Four Keys to a Professional Website

A well-designed, professional web site is clean, clear, consistent and compelling. The appearance is should be neat and not cluttered. Everything should be clear; the visual layout, the writing, the navigation, the graphics and the message. If an ambiguity is designed into the site, it should be clear that this is on purpose and not a mistake. The basic layout, look, feel and tone of the site should be consistent, both within the site and with the subject matter. And the navigation should be especially consistent both within the site and with the conventions of the web. But most important of all, the site shold be compelling to the target audience; there should be content that is useful to the target visitor and the material should be presented in an appealing way.

A good web design is clear. Like good journalism, each web page should tell the visitor who is represented by the site, what the purpose of the page is, when they should take some action (including scrolling), where they are and where they might want to go next and how they can get around the site. There should be no ambiguities, either in the writing or the design, of the pages.

An portion of an actual web page. It is not clean, clear or consistent. And the only thing compelling is figuring it out. The text is lost by the background and the confusing font mismatches. The visitor can’t tell what’s a link, a header or important. The images are inconsistent and don’t even match the background. I literally could not have made this up if I tried. But somebody did. And it’s promoting an actual business!

A great deal of visual clarity comes from keeping the page clean and consistent. Cluttered, crowded pages give the impression of a cheap, possibly disreputable business. It’s the visual equivalent of talking too fast and too loud to try and make a pitch. A good web design gives a sense of space, space for the words and space for the graphics. A good web design gives a sense of direction, images and words line up to direct the eye vertically and horizontally instead of having the eye roam randomly over the page.

Clarity and consistency improve recognition. Recognition is created through repetition; images and text have a consistent alignment, a consistent font, a consistent design and color palette. Repetition also builds “brand recognition” and product identity.

A better web site. While this is a constructed example, it’s based on an actual site layout. The single, dramatic image captures the eye and sets the tone. The critical information is logically placed and a great deal of detailed information can be presented in a visually comfortable format. Nothing fancy, but a couple of good graphics and clean, consistent layout.
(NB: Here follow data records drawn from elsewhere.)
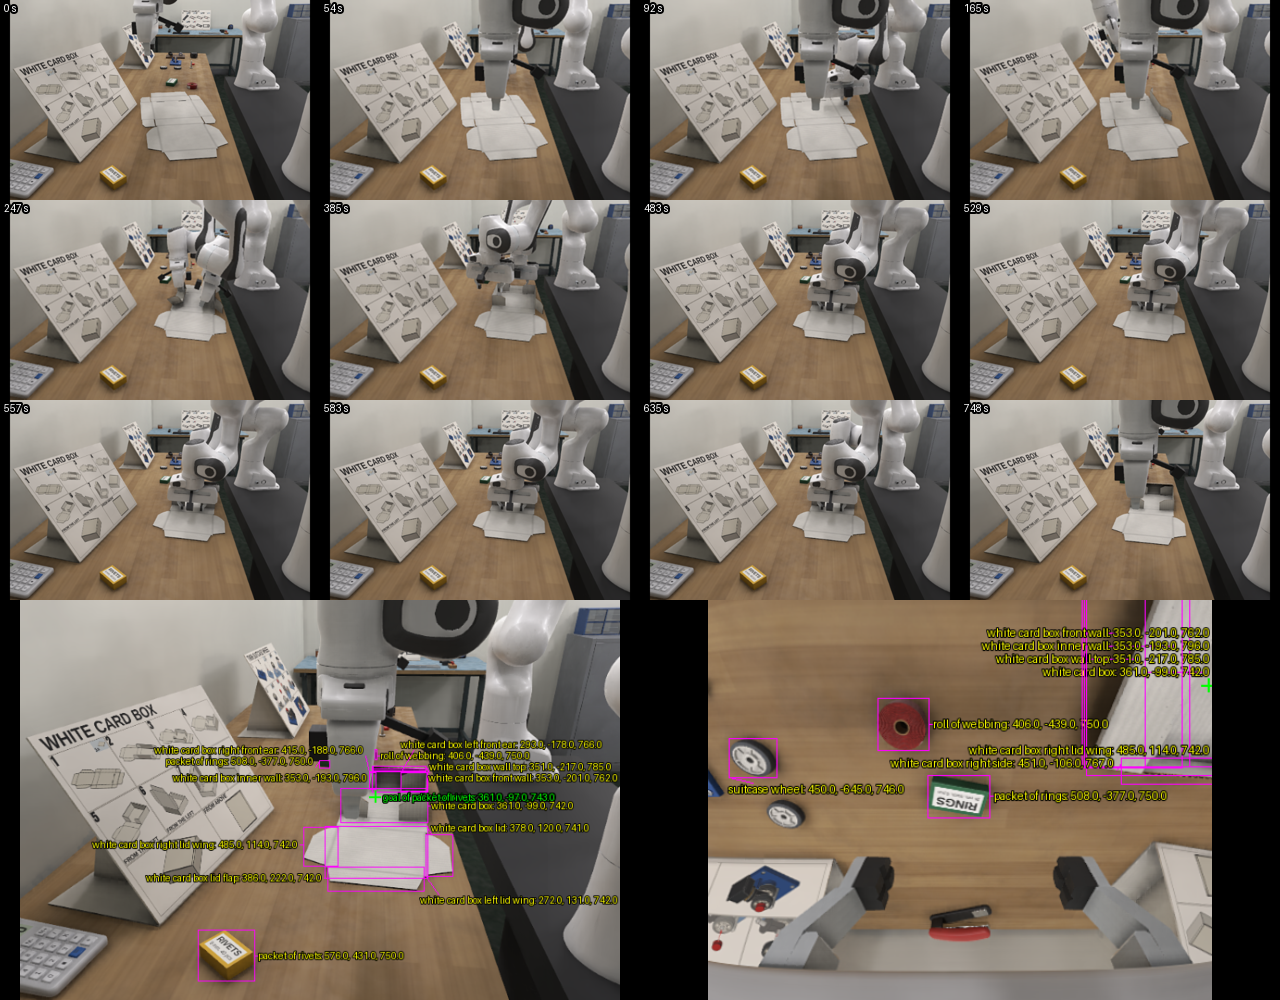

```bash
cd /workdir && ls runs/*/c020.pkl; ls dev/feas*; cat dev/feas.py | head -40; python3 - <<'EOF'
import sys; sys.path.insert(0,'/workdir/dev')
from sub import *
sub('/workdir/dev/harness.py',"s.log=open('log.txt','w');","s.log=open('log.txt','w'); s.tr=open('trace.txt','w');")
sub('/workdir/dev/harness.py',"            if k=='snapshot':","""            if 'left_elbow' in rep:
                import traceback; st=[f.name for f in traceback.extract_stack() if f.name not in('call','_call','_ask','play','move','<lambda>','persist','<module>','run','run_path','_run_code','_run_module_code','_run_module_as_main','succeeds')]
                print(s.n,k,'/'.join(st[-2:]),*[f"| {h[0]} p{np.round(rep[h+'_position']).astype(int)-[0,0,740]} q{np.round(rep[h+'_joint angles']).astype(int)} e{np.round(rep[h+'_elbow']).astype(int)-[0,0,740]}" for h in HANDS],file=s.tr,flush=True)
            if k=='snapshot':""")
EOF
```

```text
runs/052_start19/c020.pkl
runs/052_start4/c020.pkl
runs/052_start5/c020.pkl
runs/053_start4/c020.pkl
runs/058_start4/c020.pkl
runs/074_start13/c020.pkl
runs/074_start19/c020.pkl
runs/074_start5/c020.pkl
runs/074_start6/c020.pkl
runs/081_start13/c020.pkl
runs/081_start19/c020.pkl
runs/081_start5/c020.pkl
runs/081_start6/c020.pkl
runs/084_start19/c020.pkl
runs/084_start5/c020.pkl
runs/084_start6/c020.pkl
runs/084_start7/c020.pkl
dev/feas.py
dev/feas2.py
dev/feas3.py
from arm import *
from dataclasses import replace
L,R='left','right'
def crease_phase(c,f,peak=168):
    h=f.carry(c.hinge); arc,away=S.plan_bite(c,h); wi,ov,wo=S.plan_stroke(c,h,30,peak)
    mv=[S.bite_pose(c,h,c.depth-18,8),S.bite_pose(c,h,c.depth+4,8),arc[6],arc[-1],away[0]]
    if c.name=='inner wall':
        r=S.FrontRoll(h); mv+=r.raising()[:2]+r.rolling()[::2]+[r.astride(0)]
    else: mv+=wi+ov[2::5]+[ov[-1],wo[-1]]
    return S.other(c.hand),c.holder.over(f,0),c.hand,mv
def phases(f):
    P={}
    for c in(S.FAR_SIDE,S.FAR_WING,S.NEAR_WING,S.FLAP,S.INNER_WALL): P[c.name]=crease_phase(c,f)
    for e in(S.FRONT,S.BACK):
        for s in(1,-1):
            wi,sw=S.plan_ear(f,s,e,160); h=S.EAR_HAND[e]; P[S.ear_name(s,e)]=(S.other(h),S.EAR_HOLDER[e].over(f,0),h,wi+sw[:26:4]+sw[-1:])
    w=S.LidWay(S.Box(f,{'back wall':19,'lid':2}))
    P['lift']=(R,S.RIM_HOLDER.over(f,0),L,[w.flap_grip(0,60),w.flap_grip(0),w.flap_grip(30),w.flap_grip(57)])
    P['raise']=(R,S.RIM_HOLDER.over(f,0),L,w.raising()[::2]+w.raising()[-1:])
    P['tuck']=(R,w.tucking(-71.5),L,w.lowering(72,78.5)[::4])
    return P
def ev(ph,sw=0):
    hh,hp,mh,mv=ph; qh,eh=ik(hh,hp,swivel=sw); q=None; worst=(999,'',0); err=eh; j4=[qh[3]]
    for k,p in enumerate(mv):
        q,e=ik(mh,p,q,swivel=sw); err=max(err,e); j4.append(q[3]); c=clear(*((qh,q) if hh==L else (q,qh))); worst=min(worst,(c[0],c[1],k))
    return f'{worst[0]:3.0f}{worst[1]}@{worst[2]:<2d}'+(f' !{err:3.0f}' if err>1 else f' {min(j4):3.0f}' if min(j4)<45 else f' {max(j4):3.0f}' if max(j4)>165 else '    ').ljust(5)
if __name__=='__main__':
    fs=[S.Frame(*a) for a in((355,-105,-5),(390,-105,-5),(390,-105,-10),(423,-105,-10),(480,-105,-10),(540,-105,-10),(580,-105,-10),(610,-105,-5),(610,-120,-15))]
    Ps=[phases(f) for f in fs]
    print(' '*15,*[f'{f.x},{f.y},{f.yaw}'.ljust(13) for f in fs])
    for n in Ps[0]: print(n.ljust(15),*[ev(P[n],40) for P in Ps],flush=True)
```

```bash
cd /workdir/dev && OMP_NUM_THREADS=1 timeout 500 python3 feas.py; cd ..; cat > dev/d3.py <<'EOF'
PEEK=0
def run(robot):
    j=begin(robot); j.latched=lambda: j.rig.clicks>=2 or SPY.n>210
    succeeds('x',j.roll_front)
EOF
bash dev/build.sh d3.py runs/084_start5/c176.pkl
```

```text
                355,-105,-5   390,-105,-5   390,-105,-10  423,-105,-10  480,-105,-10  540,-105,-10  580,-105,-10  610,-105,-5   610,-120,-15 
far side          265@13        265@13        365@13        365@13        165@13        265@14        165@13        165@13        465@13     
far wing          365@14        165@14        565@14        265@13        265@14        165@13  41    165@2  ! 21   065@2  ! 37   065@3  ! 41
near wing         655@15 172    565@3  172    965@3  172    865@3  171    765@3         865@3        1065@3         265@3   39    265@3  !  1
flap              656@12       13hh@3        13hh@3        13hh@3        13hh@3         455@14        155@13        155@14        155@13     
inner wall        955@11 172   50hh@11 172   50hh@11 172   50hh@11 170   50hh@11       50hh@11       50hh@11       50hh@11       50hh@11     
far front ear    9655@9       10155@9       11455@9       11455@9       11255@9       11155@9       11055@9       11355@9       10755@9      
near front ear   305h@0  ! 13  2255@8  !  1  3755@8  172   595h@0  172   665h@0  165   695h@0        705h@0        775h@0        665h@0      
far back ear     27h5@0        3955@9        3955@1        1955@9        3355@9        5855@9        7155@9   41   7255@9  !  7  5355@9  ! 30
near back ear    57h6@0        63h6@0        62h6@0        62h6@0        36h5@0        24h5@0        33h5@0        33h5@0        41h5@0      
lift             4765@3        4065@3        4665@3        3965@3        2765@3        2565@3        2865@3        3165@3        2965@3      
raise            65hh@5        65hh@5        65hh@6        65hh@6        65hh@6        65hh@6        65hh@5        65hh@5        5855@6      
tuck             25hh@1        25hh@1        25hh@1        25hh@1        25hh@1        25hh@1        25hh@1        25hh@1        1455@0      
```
Clarity, cleanliness and consistancy sound dull, but a whisper can be much more compelling than a shout. We move away from someone who shouts; we lean in to listen to someone who whispers.

And someone who is saying something we want to hear is always compelling.

A good web design presents the target visitor with useful information. Estimates give a web page less than 15 seconds on average to convince the visitor there’s something worthwhile on the page. A compelling web page is focused on a single topic or purpose from the beginning of the download. Eliminate anything that isn’t critical to your subject for that page. Keep the page brief and on topic. Better one single, good, telling visual instead of several smaller, inconsistent, loosely-related ones.

Keep the page clear, clean, and consistent to communicate your compelling message.